WhatsApp Just Made It Easier To See Who’s Ignoring You

A new WhatsApp update has made it even easier to check those blue ticks and see who's read your message but not replied. Here's some advice from Joan Didion on how to deal.

WhatsApp Just Made It Easier To See Who's Ignoring You

by Vicky Spratt |
Published on

Stop what you're doing. Go to your calm place and picture a time before ‘read receipt’ time stamps? Those pesky little signs which let you know whether or not somebody has read your text, email, Facebook message or WhatsApp.

A time when you didn’t check to see whether your message had been delivered, opened and digested. When you simply fired it off and read the reply when it came in. The politics of the three typing dot bubble on iMessage and the last seen feature and blue ticks on WhatsApp are, without doubt, an existential crisis inducing minefield.

That's better isn't it?

How many relationships do you think have ended because of the ‘Last Seen’ feature on WhatsApp? How many arguments have been started? How much paranoia fuelled?WhatsApp is perhaps the worst mode of modern communication. On it, we measure how effective our correspondence has been and how much those we communicate value what we have said by the direct correlation between the time that our message was opened, when the recipient was ‘last seen’ and how long it took them to reply to us. Gone are the days when, trusty Nokia 3310 in hand, you could say to yourself ‘maybe they just never got it…’

For some reason, the people over at WhatsApp have decided to make it even easier for us to check up on each other. They’ve added a new feature which allows people to check whether people have read their messages or not, aka whether their mates/significant others are ignoring them or not.

The update means that you can see blue and grey ticks on your homepage, without having to click into the individual conversations. You can view all the ticks for all of your various correspondence all at once.

Hours can be spent agonising over it. ‘Why hasn’t he/she replied? They’ve read my message!!! They’re online!!!’

Psychologist Dr Max Blumberg points out that today everything is a commodity, including our time. He says ‘when someone doesn’t reply to you it suggests that you are not particularly high on their list of priorities’, the implication is that other stuff is more important than you and, of course, that’s not a good feeling. However, he points out, the likelihood is that the person not replying to you has a long list of other things that they’re trying to get done.

While it can be useful to know whether or not your message has been received or read by the person you’re trying to get hold of, is it really healthy to know that people who aren’t replying to you are online? That they’ve read your message and not responded? Of course, we all think the worst – we assume people who don’t reply automatically don’t think we’re important, don’t want to talk to us or that we’ve done something wrong, when the reality is that they’re probably just tied up with…you know…their job or life. We don’t need to be in touch with each other 24/7.

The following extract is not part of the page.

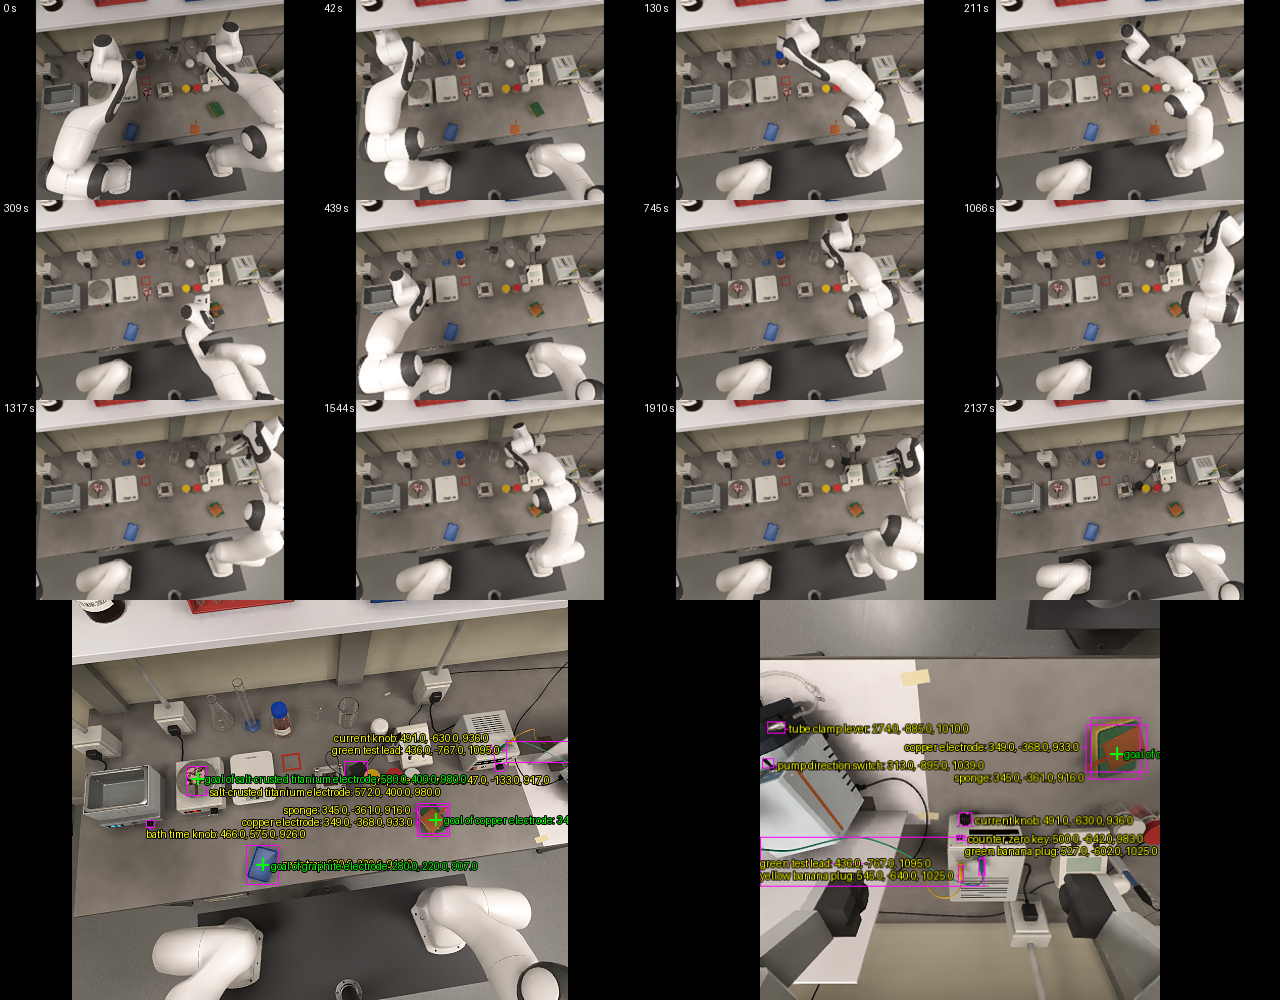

By the same token we feel guilty when we don’t reply to messages, we judge ourselves based on our response times.

Back in 1961 Joan Didion wrote an essay called ‘On Self Respect’. This, of course, was long before the Internet age, it predated mobile technology and all the trappings of digital life that came before it. Her essay was, decidedly, analogue.

In it she wrote about the concept of self respect, how important it is to our sanity and suggested how a person might hold onto it in the face of all the demands placed upon them by modern (late C20th) life, one of which was correspondence.

‘It is the phenomenon sometimes called alienation from self’ Didion wrote with reference to the tyranny of modern communication, ‘in its advanced stages we no longer answer the telephone, because someone might want something; that we could say no without drowning in self-reproach is an idea alien to this game.’ It’s almost as though she was describing the feeling of being in a group WhatsApp with multiple members.

Of unanswered correspondence she went on to say ‘every encounter demands too much, tears the nerves, drains the will, and the spectre of something as small as an unanswered letter arouses such disproportionate guilt that one’s sanity becomes an object of speculation among one’s acquaintances.’ Was she referring to the discussion that happens when one person never responds to the group thread, fails to contribute any LOLZ gifs for over a week or goes totally off the grid for a bit?

What was Joan’s advice for dealing with the weight of communication, those unanswered messages you know you should have replied to? Well, she said, ‘to assign unanswered letters their proper weight, to free us from the expectations of others, to give us back to ourselves – there lies the great, the singular power of self-respect.’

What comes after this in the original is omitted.